Survey work and benchmarking suggest DeepSeek‑R1 reaches performance comparable to leading proprietary LLMs (e.g., GPT‑4‑class) on several medical benchmarks, including USMLE‑style exams and specialty decision‑support tasks (e.g., pediatrics, ophthalmology).

Its architecture (mixture‑of‑experts, chain‑of‑thought, reinforcement learning) is explicitly tuned for structured reasoning, which is attractive for diagnostics and protocolized care, but papers highlight persistent risks: hallucinations, biased outputs, and vulnerability to adversarial prompts, especially in multilingual and ethically sensitive cases.

Early hospital deployments in China frequently lacked rigorous pre‑deployment validation, transparent reporting, or systematic risk management: in one review, only about one‑third of DeepSeek deployments reported any formal pre‑deployment assessment and fewer than 10% clearly documented risk mitigation.​

Economic and ecosystem effects

DeepSeek R1’s launch in early 2025 triggered a major repricing in global AI equities, with estimates of around USD 1 trillion in US tech market value wiped out and specific names like NVIDIA down about 20% in the immediate aftermath as investors digested the implications of much cheaper, efficient models.

The model is reported to achieve up to roughly 45‑fold efficiency gains versus some peers via 8‑bit computation, compression, and MoE design, significantly lowering inference cost and hardware requirements.​

Its permissive licensing and low cost have shifted value downstream: analyses conclude that end‑users and AI application providers (including healthcare software vendors) are the “winners,” while closed, high‑priced foundation model providers face pricing and margin pressure.

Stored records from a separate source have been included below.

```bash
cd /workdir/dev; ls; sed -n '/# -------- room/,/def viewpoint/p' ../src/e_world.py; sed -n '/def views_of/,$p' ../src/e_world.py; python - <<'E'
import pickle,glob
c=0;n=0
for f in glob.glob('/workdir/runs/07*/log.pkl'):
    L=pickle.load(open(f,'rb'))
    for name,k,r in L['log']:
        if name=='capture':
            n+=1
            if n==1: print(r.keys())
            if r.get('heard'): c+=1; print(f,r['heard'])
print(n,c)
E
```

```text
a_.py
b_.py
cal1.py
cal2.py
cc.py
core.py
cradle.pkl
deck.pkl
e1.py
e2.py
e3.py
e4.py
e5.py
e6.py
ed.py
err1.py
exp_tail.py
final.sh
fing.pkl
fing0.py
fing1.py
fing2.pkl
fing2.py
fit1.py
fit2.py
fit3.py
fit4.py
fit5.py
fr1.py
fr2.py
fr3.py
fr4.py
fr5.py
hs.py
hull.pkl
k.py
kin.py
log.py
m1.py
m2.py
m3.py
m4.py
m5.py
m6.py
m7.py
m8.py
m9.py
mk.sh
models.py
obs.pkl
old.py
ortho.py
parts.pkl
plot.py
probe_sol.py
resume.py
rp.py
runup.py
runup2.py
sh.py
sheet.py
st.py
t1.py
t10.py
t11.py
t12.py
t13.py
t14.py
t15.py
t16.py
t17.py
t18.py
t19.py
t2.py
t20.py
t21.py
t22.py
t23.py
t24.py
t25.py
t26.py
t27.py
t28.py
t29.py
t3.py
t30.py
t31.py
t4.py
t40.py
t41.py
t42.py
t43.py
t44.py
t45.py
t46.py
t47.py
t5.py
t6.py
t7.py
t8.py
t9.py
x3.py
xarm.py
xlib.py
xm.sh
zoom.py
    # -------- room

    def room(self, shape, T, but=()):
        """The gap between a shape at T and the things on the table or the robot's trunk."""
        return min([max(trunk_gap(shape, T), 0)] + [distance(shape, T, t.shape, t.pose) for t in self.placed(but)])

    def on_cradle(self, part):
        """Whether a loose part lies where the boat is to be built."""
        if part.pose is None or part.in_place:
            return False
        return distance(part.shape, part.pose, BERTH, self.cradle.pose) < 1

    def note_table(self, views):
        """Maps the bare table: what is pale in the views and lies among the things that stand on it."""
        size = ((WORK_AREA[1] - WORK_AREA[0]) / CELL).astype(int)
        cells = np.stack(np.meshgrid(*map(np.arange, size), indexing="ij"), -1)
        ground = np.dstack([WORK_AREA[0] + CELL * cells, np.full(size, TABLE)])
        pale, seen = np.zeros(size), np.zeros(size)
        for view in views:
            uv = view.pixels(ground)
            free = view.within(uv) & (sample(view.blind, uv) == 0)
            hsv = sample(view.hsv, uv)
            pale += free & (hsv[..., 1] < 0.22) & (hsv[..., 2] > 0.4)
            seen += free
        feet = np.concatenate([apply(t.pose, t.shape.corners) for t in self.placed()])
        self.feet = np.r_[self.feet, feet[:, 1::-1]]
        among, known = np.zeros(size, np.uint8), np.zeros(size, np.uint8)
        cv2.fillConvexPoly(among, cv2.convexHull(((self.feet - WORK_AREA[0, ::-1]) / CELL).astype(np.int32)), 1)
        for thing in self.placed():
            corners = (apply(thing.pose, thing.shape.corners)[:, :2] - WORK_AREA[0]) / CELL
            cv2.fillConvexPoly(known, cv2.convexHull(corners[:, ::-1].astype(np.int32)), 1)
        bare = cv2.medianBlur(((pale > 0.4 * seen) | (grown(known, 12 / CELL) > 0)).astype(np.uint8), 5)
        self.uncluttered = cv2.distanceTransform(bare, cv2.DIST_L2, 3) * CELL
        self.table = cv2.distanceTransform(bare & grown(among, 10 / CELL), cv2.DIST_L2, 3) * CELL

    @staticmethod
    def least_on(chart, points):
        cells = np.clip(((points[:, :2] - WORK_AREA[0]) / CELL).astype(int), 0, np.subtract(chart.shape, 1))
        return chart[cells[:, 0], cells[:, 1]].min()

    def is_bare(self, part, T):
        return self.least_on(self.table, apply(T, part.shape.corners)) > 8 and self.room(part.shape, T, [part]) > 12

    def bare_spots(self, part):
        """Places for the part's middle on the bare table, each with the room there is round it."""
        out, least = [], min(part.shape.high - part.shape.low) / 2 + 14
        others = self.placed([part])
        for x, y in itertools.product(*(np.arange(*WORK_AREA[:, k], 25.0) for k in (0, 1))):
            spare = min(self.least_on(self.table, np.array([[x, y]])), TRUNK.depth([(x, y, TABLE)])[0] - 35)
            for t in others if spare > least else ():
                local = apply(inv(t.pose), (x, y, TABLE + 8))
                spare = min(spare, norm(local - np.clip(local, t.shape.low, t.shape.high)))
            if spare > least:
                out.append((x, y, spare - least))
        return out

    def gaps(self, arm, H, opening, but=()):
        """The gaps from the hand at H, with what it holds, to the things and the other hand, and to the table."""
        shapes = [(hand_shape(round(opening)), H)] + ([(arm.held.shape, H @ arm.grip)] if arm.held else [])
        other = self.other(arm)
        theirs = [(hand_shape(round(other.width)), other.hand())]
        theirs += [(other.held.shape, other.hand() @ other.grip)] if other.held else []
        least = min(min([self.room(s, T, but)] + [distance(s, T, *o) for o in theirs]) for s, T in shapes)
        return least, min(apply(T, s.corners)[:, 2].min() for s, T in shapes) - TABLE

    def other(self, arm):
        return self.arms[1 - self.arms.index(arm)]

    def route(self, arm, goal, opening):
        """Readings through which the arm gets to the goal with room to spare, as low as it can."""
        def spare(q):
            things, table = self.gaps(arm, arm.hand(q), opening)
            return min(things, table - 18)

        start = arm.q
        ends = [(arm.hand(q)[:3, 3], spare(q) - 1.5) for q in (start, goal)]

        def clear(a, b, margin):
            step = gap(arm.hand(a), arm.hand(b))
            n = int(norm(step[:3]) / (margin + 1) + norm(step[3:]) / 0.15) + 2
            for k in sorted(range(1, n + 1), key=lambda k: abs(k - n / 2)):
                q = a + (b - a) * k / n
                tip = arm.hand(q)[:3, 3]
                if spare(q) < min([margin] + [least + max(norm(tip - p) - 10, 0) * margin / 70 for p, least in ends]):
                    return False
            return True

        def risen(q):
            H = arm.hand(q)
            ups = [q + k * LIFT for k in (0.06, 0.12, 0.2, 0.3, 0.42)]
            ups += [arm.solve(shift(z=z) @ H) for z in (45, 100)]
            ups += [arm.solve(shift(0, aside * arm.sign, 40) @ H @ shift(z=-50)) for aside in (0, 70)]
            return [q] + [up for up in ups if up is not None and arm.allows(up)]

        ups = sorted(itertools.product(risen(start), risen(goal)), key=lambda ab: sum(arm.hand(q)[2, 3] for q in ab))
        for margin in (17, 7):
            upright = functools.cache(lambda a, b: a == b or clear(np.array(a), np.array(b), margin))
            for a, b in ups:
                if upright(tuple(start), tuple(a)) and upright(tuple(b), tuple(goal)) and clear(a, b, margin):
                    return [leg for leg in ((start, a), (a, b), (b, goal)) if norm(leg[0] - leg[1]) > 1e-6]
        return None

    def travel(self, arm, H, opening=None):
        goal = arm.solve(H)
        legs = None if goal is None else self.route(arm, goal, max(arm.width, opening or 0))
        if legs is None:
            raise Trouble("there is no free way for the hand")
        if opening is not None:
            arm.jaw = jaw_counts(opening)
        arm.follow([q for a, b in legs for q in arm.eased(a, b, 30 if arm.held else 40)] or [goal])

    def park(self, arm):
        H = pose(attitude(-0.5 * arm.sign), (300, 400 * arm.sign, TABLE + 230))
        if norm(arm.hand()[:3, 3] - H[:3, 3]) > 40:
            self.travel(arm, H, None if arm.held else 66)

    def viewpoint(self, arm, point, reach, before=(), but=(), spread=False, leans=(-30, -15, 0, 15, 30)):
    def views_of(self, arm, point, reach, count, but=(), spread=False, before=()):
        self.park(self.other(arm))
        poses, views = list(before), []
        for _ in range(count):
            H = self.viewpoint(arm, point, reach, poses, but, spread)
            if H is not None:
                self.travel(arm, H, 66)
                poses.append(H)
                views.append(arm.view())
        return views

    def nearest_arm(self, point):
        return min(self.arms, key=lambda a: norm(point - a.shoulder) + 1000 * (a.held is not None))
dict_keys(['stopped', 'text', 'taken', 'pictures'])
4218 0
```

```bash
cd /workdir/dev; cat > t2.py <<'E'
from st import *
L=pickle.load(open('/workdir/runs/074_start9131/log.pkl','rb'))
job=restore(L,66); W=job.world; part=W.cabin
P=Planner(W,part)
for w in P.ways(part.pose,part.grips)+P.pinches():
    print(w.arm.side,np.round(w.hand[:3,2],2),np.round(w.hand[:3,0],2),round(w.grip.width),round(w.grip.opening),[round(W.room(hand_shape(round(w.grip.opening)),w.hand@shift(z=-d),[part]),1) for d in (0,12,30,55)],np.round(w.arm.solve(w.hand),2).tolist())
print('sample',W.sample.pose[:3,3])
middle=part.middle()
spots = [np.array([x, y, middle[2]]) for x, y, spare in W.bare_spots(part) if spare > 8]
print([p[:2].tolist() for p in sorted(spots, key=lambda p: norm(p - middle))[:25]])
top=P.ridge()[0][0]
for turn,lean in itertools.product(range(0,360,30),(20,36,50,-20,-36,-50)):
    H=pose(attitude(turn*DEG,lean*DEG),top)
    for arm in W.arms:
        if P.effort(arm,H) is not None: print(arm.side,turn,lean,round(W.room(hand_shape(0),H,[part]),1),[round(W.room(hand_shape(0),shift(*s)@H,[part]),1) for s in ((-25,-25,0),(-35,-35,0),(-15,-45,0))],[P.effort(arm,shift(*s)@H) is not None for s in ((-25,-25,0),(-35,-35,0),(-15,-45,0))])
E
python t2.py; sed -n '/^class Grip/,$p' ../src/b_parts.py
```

Adoption, trust, and safety concerns

Surveys across India, the UK, and the US show that nearly half of users who have tried DeepSeek for health‑related queries are willing or very willing to switch from incumbent LLMs, driven by perceived usefulness and ease of use, with trust as a key mediator.​

At the same time, health‑policy and ethics papers emphasize that DeepSeek’s rapid, low‑friction rollout has outpaced governance: there is concern that irresponsible or poorly validated use in clinical workflows could harm patient outcomes and that regulators must extend oversight to downstream deployers, not just model creators.

Commentaries frame DeepSeek as a test case for “do no harm” in scalable open models: it democratizes access and enables resource‑constrained settings, but it also amplifies the need for robust evaluation, monitoring, and local regulatory frameworks before routine clinical use.

Strategic implications for healthcare AI

For providers and vendors, DeepSeek has made high‑performance reasoning models a near‑commodity input, shifting defensibility towards proprietary data, integration with hospital information systems, workflow design, and compliance/regulatory capabilities.

For policymakers, its deployment illustrates how quickly an efficient open model can spread through a health system without commensurate governance, sharpening the focus on standards for validation, reporting, and liability in AI‑assisted care.

For investors and strategics, DeepSeek has accelerated the trend toward modular, domain‑tuned, and locally hosted health AI stacks, especially in Asia, and increased competitive pressure on Western closed‑model economics while expanding the overall health‑AI TAM via lower costs.